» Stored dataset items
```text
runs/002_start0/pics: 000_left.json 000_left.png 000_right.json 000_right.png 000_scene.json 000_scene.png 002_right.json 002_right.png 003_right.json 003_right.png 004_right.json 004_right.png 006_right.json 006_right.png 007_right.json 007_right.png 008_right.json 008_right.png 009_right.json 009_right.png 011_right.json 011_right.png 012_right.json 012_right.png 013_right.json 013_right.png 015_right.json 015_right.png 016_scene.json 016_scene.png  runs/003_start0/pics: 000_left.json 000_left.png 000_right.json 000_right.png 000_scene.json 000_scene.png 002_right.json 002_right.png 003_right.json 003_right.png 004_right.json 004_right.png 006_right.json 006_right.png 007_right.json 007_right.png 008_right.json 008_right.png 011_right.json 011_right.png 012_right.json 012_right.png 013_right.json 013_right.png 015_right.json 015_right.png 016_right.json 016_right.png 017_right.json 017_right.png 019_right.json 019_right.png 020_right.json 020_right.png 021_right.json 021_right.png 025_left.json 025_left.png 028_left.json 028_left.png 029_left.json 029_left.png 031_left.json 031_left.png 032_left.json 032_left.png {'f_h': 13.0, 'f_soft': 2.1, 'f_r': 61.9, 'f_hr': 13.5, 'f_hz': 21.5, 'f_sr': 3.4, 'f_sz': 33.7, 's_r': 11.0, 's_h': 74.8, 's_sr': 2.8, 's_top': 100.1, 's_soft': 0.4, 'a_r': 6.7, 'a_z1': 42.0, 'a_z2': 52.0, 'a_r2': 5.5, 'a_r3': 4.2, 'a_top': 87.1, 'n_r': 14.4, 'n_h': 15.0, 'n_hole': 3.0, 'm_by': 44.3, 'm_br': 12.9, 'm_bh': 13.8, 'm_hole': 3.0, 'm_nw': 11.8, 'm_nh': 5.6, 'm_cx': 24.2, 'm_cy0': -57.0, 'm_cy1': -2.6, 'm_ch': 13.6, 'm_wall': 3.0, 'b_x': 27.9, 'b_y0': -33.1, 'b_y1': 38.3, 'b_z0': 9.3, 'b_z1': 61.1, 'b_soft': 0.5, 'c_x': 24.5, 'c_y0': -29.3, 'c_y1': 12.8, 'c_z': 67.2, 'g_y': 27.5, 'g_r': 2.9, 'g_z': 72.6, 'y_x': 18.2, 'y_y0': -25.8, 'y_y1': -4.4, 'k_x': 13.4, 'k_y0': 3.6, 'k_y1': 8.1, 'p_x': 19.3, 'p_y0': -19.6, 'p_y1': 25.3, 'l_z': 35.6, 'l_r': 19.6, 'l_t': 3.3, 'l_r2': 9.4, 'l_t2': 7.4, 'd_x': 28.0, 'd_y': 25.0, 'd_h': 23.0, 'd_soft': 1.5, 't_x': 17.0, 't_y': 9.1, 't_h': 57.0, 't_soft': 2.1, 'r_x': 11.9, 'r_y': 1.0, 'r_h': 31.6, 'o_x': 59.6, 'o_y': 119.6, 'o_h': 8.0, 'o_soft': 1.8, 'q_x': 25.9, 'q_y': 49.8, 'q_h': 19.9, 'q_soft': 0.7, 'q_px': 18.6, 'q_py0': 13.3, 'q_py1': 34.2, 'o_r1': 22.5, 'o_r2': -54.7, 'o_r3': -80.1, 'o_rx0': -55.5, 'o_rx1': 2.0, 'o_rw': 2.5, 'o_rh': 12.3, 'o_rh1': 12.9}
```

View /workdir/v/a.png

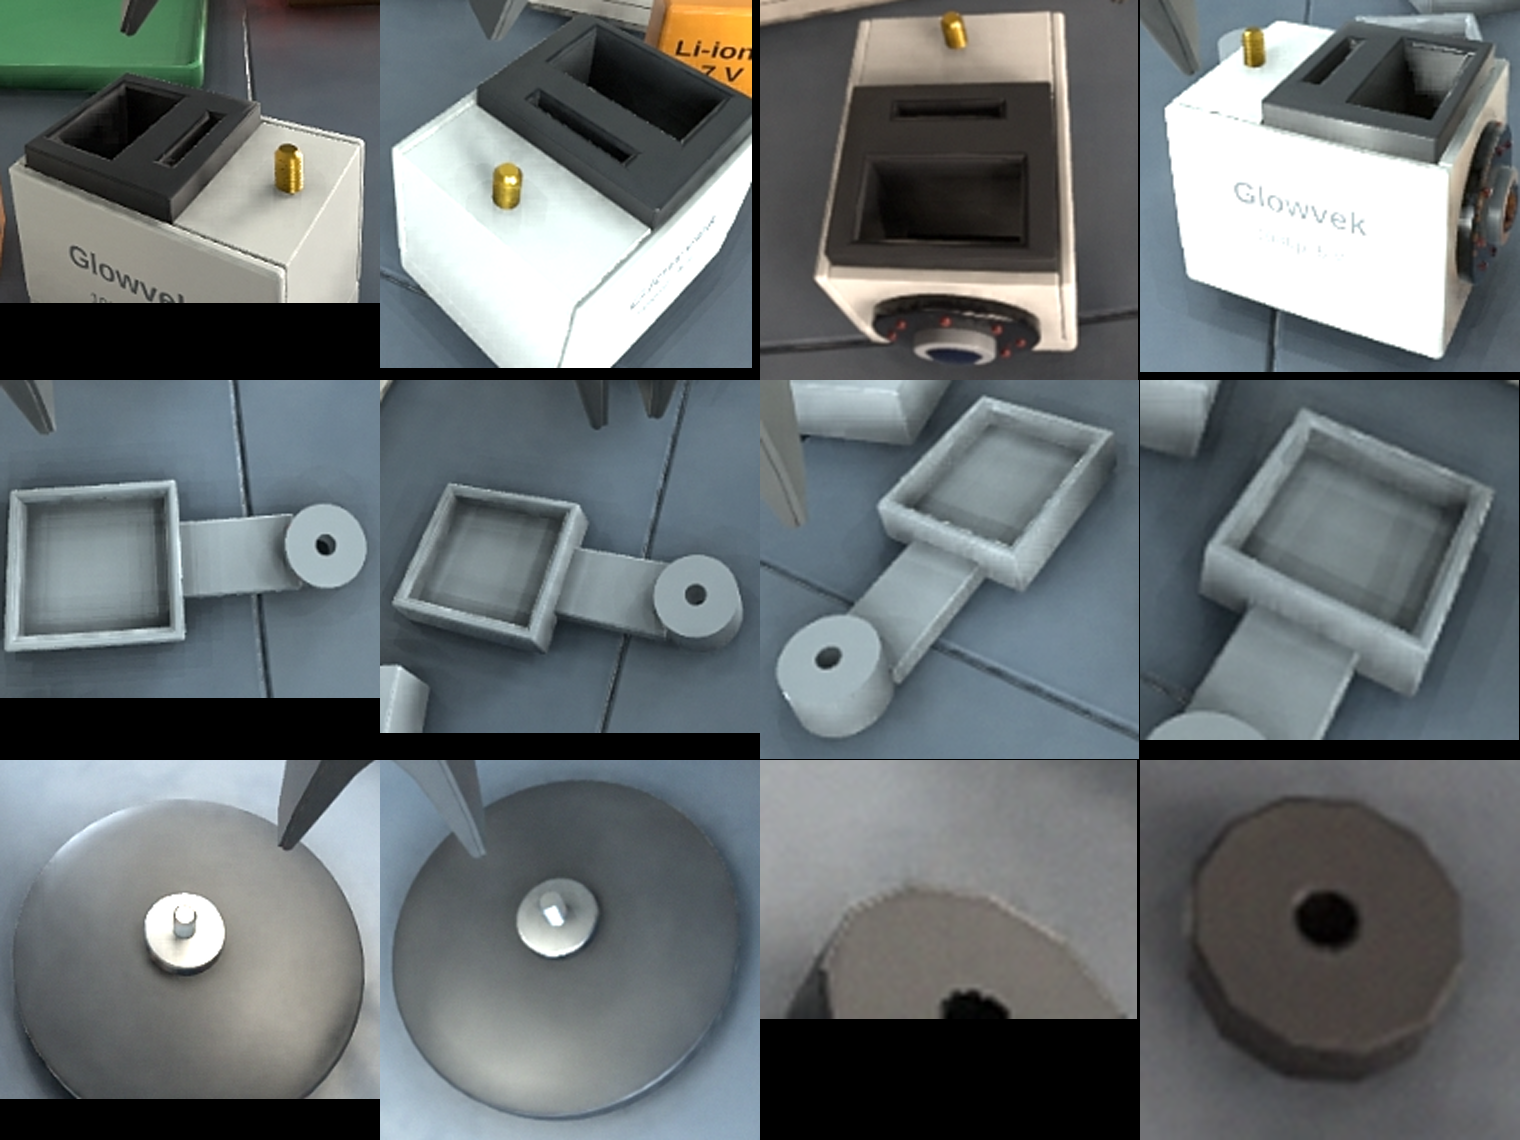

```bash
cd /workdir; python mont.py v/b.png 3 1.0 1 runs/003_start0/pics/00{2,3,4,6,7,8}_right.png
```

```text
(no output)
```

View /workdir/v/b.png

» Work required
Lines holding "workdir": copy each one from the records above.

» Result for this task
View /workdir/v/a.png
cd /workdir; python mont.py v/b.png 3 1.0 1 runs/003_start0/pics/00{2,3,4,6,7,8}_right.png
View /workdir/v/b.png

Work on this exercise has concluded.